Obviously, it is the ground wind that affects touchdown accuracy the most. With a perfect knowledge of the winds, Snowflake (as any other ADS) would land almost exactly on target. Unfortunately, the only winds available onboard are the wind estimates, provided by the GNC algorithm in real-time. For the Snowflake ADS the last estimate of the wind magnitude comes at the end of the downwind leg, i.e. the construction of the base-turn maneuver relies on this last update obtained at an altitude of about 100m above the ground level (AGL). If the winds below 100m are the same as (correctly) estimated at 100m then the system would land in a close vicinity of the intended point of impact (IPI). Of course, having the same winds throughout the last 100m of the guided descent is rarely the case (if ever at all). For Snowflake, this problem was fixed having a networked target weather station broadcasting the ground winds to the gliding ADS allowing to model the surface layer winds more accurately. For educational purposes however, let us consider a couple of airdrops when the last wind estimate at 100m was the only available piece of data. The key in this case is how accurate the estimate of the wind was and how much of a wind change the ADS had to face on its final 100m altitude to the ground.

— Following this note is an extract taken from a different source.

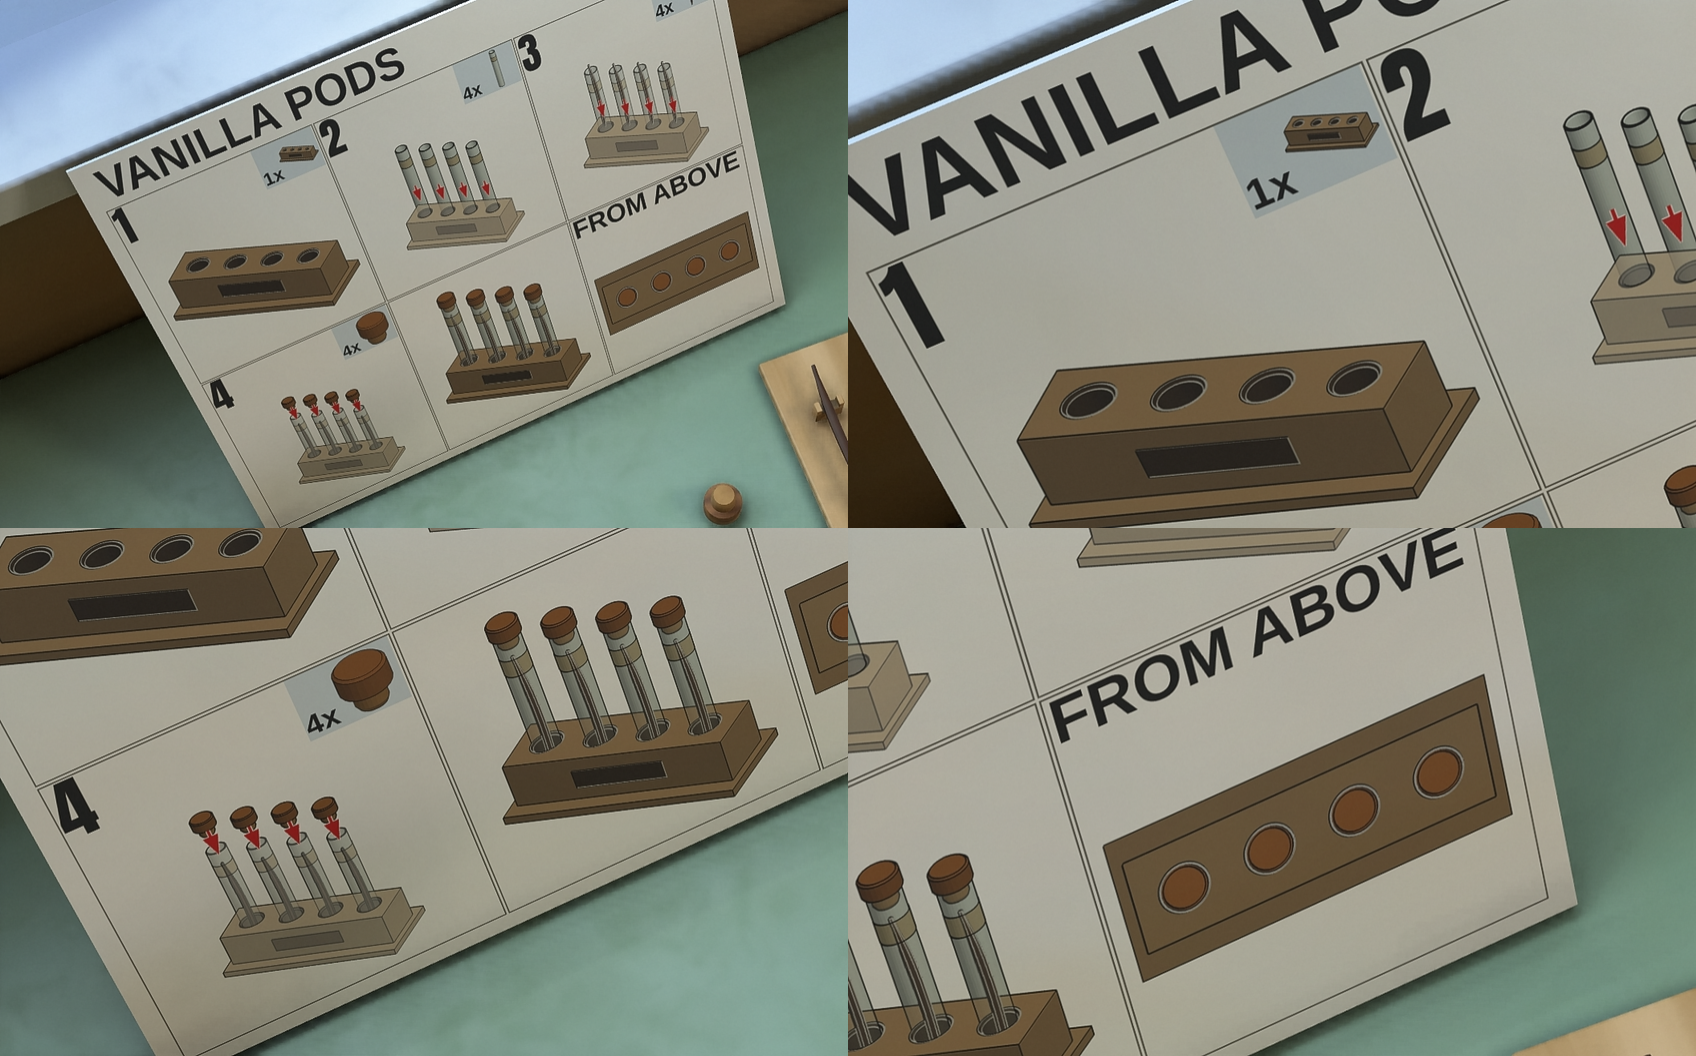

Figure J shows a bird-eye view of two airdrops, a "bad" one (left) and a "good" one (right) with the time difference between them being slightly over one hour.

Figure J. Bird-eye trajectories of the two Snowflake airdrops (October of 2008) exhibiting different touchdown performance.

Figure K presents data collected continuously by the wind tower for post-test analysis. First, one can observe the drift in the barometric pressure that the estimates of the ADS height above IPI are based upon. As seen, the onboard barometric pressure sensor settings have to be changed constantly to accommodate these changes in the ground pressure. Failure to do that results in ADS thinking that it is higher / lower AGL than it actually is (because the barometric pressure varies throughout the day). Second, during the four sets of airdrops executed that day, the winds did change direction and magnitude. Starting with the light (less than 1m/s) variable-direction winds in the morning the ground winds became more consistent (in the wind direction) but stronger (up to about 4m/s) at noon.

  Figure K. Wind tower data with the vertical lines indicating multiple double Snowflake releases.

Next, Fig.L presents the wind data also collected for post-test analysis by Windpack dropsondes deployed a couple of minutes before each first (in a set of two) ADS release. In this figure they are presented as recorded by the Windpack dropsondes, where altitude is provided with respect to the mean sea level (MSL). As seen from this figure, during the last 100m of altitude the winds do change and that is what affects the touchdown error. Figure M addresses this issue in more detail, providing a comparison of Windpack dropsonde data with that of the wind tower and Snowflake estimates. (In this figure, the Windpack altitude data are converted from MSL to AGL; and the Snowflake ADS altitude data are corrected to accommodate the altitude estimates errors, i.e. all data are altitude-synchronized.)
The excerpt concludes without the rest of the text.